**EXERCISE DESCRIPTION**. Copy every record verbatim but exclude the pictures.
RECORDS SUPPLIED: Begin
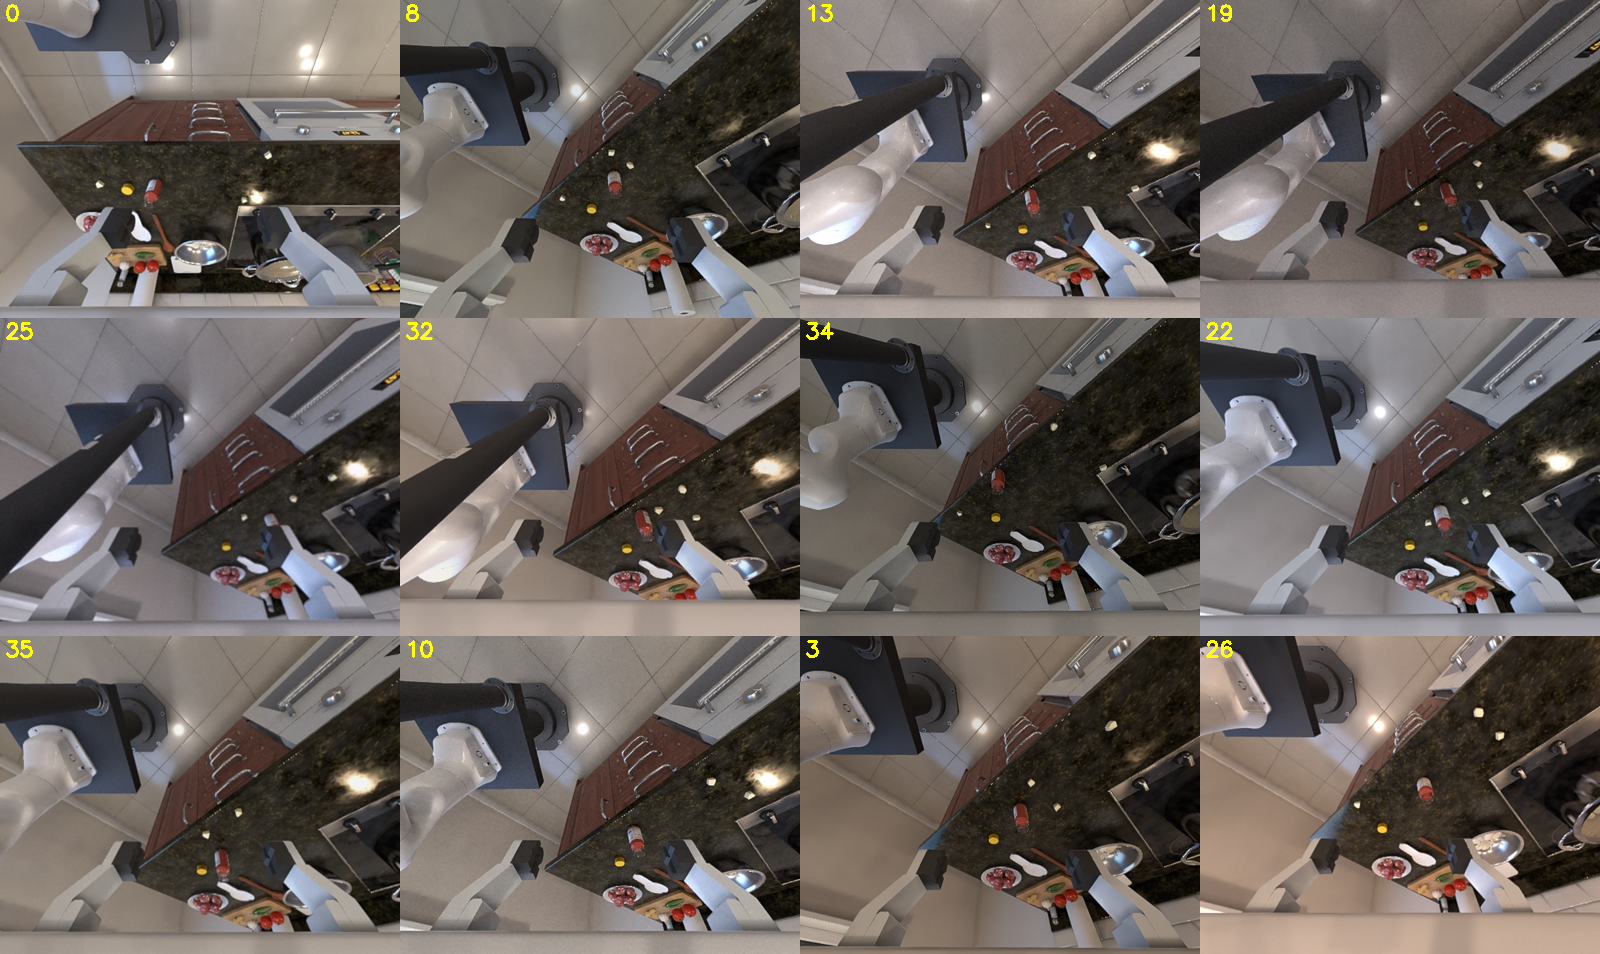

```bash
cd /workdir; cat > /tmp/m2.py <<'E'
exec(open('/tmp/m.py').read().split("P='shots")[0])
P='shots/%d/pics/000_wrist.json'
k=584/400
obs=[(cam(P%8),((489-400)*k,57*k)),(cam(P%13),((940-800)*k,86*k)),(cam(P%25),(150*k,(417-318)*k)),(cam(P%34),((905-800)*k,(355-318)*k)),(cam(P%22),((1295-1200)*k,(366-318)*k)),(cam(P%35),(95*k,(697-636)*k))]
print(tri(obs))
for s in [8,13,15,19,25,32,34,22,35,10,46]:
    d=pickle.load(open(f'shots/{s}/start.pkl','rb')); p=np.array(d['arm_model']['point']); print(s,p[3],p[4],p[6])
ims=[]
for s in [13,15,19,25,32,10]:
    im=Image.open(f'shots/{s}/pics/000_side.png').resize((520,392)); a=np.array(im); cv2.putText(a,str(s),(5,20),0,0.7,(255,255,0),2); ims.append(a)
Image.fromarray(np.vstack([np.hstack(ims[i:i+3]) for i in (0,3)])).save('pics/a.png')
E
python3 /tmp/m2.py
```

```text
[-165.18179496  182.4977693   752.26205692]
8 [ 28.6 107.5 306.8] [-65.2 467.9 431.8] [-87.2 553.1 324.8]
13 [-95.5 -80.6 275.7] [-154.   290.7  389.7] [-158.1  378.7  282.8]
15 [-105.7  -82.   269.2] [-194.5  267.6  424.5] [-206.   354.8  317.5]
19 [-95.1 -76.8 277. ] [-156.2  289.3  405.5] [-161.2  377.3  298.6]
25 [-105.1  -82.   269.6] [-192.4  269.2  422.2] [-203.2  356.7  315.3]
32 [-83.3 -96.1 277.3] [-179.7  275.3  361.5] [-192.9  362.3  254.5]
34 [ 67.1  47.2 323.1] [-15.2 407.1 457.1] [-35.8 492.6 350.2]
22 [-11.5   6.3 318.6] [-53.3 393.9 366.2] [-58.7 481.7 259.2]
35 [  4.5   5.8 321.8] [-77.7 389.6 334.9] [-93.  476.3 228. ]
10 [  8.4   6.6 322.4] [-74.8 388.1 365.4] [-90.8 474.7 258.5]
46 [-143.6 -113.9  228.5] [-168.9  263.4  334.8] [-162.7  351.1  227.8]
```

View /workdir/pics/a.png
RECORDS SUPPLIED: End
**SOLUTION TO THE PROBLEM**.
```bash
cd /workdir; cat > /tmp/m2.py <<'E'
exec(open('/tmp/m.py').read().split("P='shots")[0])
P='shots/%d/pics/000_wrist.json'
k=584/400
obs=[(cam(P%8),((489-400)*k,57*k)),(cam(P%13),((940-800)*k,86*k)),(cam(P%25),(150*k,(417-318)*k)),(cam(P%34),((905-800)*k,(355-318)*k)),(cam(P%22),((1295-1200)*k,(366-318)*k)),(cam(P%35),(95*k,(697-636)*k))]
print(tri(obs))
for s in [8,13,15,19,25,32,34,22,35,10,46]:
    d=pickle.load(open(f'shots/{s}/start.pkl','rb')); p=np.array(d['arm_model']['point']); print(s,p[3],p[4],p[6])
ims=[]
for s in [13,15,19,25,32,10]:
    im=Image.open(f'shots/{s}/pics/000_side.png').resize((520,392)); a=np.array(im); cv2.putText(a,str(s),(5,20),0,0.7,(255,255,0),2); ims.append(a)
Image.fromarray(np.vstack([np.hstack(ims[i:i+3]) for i in (0,3)])).save('pics/a.png')
E
python3 /tmp/m2.py
```

```text
[-165.18179496  182.4977693   752.26205692]
8 [ 28.6 107.5 306.8] [-65.2 467.9 431.8] [-87.2 553.1 324.8]
13 [-95.5 -80.6 275.7] [-154.   290.7  389.7] [-158.1  378.7  282.8]
15 [-105.7  -82.   269.2] [-194.5  267.6  424.5] [-206.   354.8  317.5]
19 [-95.1 -76.8 277. ] [-156.2  289.3  405.5] [-161.2  377.3  298.6]
25 [-105.1  -82.   269.6] [-192.4  269.2  422.2] [-203.2  356.7  315.3]
32 [-83.3 -96.1 277.3] [-179.7  275.3  361.5] [-192.9  362.3  254.5]
34 [ 67.1  47.2 323.1] [-15.2 407.1 457.1] [-35.8 492.6 350.2]
22 [-11.5   6.3 318.6] [-53.3 393.9 366.2] [-58.7 481.7 259.2]
35 [  4.5   5.8 321.8] [-77.7 389.6 334.9] [-93.  476.3 228. ]
10 [  8.4   6.6 322.4] [-74.8 388.1 365.4] [-90.8 474.7 258.5]
46 [-143.6 -113.9  228.5] [-168.9  263.4  334.8] [-162.7  351.1  227.8]
```

View /workdir/pics/a.png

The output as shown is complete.